Winning a legalization vote in California means continuing to mobilize labor and civil rights groups, he said. And the stars are aligning.

"Organized labor has to be at the table of what is clearly a burgeoning industry with thousands of viable jobs from agriculture to retail. For mainstream civil rights organizations, the racial profiling that is at the center of marijuana enforcement is an issue that intersects with groups with whom they are naturally allied on other issues. We're seeing a confluence of economic and racial justice issues at a time when mainstream voters are expressing a fatigue with the drug war in general and a contempt for marijuana prohibition in particular," Gutwillig argued.

"The SEIU's endorsement of Prop 19 in California opened the door to a serious conversation with the service employee unions all across the country, said Gutwillig. "The SEIU also took a long look at the Washington initiative, but didn't think the numbers were there. But even that examination was significant. The SEIU thought the timing wasn't right last year, but all of this will be in play again and all of this represents real progress in coalition building. This conversation is taking place in a way that was unimaginable five years ago."

Gutwillig identified one more constituency reformers will be working to draw closer: the Democratic Party and its voters.

"The California Democratic Party took a neutral position, but a majority of county Democratic committees endorsed Prop 19," he noted. "That signals that there will be real conversations about what role marijuana legalization will play in terms of turnout among traditional Democratic voters."
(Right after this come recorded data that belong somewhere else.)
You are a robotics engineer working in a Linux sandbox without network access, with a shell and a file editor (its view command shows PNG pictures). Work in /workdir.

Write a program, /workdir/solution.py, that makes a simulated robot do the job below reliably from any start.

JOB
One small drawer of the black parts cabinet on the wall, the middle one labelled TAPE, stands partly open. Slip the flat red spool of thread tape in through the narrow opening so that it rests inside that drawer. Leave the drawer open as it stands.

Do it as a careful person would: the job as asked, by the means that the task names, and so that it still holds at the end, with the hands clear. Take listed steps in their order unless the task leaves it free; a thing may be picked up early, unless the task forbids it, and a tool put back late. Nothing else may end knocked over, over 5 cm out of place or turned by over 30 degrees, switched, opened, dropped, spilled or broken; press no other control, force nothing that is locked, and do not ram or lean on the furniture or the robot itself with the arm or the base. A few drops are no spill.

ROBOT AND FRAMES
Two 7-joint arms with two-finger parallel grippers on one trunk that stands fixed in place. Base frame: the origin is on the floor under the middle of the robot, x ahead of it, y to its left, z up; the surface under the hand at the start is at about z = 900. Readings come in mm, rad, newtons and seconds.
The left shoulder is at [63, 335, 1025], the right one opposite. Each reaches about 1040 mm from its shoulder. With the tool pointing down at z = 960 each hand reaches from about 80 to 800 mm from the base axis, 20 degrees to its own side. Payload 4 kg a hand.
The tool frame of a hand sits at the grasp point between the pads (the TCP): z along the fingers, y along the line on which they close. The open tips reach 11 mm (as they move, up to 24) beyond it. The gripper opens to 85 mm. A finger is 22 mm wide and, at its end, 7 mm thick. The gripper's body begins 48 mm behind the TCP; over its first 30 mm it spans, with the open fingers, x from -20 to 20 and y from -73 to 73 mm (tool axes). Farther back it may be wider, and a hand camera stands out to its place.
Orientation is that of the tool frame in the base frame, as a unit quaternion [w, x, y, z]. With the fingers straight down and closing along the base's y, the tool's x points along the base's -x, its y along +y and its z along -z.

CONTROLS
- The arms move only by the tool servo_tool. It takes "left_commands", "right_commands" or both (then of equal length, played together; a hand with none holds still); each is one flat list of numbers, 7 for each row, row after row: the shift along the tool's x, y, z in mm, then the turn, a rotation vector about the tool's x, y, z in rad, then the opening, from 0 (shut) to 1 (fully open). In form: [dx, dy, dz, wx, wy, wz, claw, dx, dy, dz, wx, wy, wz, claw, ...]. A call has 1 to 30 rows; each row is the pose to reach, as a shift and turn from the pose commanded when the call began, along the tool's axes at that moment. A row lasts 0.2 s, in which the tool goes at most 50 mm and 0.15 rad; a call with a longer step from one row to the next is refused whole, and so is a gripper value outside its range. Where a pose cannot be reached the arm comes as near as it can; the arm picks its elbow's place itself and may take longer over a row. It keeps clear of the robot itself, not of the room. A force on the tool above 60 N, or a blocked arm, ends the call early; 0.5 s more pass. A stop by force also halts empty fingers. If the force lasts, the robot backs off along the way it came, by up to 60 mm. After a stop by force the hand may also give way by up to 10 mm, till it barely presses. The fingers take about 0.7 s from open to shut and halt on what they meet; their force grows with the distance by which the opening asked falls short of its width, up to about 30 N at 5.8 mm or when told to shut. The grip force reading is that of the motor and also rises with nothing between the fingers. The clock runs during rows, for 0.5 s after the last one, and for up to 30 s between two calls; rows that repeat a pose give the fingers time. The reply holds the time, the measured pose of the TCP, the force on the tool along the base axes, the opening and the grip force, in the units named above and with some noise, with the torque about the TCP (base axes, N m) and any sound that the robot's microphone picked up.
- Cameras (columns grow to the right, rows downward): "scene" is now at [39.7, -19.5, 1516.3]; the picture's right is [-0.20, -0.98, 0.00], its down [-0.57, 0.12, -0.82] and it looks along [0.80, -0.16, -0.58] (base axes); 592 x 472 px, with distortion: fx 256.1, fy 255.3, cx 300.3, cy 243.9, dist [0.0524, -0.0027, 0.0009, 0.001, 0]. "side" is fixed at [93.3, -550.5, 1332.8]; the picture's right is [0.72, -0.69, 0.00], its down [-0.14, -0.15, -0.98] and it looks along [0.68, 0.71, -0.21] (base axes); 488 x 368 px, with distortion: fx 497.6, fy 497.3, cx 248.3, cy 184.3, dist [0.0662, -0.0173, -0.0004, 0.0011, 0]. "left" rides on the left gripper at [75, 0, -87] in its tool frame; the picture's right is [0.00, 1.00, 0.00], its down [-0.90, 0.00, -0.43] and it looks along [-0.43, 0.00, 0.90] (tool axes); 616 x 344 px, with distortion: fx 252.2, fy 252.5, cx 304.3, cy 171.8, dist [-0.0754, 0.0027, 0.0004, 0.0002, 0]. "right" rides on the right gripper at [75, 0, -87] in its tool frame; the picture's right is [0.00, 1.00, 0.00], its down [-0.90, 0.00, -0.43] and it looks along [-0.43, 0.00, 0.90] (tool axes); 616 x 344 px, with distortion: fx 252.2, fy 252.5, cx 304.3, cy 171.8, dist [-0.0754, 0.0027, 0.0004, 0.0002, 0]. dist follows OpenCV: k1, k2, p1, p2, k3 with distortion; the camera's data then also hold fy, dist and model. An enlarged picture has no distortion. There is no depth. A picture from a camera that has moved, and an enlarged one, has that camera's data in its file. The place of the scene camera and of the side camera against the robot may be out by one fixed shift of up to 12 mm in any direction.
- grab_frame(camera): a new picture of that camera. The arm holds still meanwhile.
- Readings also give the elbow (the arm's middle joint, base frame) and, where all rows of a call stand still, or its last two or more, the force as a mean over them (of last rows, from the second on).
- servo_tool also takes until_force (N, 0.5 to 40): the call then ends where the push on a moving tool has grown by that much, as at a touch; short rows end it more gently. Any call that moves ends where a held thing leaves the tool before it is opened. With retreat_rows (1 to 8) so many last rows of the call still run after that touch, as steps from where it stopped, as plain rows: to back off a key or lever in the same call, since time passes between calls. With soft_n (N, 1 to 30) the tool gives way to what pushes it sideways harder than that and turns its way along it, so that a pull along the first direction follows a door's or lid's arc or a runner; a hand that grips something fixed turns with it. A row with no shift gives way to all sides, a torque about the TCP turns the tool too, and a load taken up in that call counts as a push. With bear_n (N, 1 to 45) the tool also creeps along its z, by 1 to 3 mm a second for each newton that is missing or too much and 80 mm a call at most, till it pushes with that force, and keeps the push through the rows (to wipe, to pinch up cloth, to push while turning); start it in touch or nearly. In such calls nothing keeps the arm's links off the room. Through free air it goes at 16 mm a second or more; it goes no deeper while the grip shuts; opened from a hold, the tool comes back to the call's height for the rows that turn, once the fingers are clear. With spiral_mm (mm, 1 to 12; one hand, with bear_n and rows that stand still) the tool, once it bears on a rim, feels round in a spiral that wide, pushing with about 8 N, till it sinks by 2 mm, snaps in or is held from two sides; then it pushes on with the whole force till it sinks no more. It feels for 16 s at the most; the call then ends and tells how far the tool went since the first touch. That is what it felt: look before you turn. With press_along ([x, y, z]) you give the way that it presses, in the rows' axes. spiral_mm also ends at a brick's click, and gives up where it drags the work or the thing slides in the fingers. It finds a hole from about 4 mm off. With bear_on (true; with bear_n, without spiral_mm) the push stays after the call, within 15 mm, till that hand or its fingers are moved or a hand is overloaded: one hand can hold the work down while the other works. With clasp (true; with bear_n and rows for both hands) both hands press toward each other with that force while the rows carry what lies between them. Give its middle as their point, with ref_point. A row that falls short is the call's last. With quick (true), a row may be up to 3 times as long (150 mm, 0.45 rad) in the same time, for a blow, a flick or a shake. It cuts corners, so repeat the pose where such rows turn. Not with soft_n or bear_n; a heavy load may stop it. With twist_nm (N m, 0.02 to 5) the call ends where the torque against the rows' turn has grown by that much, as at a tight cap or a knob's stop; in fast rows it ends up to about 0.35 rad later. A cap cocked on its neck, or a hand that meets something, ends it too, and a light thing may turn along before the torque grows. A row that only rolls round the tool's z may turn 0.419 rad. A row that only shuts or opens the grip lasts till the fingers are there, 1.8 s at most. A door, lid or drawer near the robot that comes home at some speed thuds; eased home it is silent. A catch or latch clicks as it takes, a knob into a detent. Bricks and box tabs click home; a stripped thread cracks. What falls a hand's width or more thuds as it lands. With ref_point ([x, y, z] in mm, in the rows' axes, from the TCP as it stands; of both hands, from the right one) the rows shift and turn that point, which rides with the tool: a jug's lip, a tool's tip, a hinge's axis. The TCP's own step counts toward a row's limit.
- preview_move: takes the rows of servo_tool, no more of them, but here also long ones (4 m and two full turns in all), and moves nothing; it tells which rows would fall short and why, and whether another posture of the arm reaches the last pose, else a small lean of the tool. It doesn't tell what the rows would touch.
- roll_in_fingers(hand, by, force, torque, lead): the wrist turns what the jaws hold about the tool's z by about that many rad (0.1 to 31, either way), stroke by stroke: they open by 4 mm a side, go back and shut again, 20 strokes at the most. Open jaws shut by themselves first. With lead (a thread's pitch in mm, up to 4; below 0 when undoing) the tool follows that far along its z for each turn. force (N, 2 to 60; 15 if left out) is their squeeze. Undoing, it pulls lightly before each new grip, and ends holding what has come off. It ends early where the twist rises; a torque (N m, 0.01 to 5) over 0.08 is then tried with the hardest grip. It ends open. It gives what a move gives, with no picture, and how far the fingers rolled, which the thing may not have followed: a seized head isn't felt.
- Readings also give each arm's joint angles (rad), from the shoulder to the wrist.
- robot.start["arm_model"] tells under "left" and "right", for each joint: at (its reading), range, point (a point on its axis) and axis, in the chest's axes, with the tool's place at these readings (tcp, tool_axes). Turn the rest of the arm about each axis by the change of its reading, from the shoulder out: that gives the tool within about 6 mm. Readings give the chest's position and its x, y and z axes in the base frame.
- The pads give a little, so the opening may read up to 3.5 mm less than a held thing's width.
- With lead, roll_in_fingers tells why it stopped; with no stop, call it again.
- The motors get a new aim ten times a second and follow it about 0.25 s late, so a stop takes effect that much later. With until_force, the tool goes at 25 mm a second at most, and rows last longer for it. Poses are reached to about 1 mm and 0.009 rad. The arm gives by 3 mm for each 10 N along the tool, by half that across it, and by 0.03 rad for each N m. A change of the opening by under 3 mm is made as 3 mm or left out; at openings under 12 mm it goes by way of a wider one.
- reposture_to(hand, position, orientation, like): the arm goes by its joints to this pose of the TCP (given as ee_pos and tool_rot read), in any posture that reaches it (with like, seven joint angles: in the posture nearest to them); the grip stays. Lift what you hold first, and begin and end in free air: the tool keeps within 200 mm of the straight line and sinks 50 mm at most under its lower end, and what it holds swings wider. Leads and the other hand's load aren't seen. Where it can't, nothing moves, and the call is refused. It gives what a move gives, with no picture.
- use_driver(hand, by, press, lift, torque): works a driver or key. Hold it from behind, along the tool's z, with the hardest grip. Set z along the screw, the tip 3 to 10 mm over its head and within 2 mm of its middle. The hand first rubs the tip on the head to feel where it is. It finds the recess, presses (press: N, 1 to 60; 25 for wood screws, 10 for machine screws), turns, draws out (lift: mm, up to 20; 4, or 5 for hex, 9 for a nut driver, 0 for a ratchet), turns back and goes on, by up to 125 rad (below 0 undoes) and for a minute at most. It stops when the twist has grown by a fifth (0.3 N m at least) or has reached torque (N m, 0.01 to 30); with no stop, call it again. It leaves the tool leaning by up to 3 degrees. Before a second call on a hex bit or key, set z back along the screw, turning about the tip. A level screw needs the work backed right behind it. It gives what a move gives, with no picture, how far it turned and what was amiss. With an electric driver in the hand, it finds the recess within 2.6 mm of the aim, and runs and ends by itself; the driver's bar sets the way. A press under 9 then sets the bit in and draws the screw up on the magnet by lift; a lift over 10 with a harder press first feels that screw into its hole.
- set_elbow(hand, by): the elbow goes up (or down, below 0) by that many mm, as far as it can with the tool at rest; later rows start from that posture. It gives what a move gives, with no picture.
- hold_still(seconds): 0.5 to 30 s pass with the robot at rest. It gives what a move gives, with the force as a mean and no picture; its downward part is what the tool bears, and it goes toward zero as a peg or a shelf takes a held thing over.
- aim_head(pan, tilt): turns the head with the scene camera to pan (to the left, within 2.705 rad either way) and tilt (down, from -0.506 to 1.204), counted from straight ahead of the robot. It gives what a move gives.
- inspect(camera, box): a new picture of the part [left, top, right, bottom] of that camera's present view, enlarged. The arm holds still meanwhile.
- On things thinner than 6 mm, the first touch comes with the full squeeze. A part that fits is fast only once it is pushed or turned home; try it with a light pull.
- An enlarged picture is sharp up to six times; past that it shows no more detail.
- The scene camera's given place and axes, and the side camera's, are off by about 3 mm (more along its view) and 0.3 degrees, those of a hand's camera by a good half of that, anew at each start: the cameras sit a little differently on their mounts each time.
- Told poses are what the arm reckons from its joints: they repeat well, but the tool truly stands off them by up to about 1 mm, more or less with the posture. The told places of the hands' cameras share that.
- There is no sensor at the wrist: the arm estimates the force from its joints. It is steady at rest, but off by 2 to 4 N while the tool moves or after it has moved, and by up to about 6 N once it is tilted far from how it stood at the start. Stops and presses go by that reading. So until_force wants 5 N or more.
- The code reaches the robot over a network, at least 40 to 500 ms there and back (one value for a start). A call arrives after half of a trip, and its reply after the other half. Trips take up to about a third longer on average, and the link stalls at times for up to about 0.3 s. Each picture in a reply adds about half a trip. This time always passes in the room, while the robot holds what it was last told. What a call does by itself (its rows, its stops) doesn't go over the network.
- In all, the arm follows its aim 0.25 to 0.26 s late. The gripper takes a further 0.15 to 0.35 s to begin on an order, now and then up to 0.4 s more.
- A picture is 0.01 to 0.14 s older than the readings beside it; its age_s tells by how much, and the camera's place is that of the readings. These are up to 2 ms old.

Long-time CANORML head and veteran scene-watcher Dale Gieringer doesn't think winning outright marijuana legalization is going to be easy despite the coalition-building. Instead, he is talking about getting to the Promised Land through small steps and by broadening the existing medical marijuana system with its population of legally sanctioned adult users and providers.

Gieringer wants to down-grade minor marijuana distribution and cultivation offenses from felonies to misdemeanors, legalize private adult use, and establish a legally-regulated production system that includes manufacturing, processing, delivery, and legal sales to legally authorized users, namely anyone who has a medical marijuana recommendation.

"That would leave room for local governments to expand the universe of authorized users" without explicitly legalizing non-medicinal sale to adults, Gieringer said. "Taking on adult sales at this moment is premature, but we can write a law that opens the door to adult sales without explicitly doing it immediately."

Medical Marijuana

Using California's existing medical marijuana program as a segue to adult legalization, however, requires something the state still lacks: clarity about what is and is not allowed by Proposition 215 and the legislature's attempt to clarify it, SB 420. Some state prosecutors insist that no medical marijuana sales are legal, and the courts have yet to provide rigorous guidance. Cases have been and are being prosecuted in those counties, meaning that access to medical marijuana depends to a great extent on where one lives within California.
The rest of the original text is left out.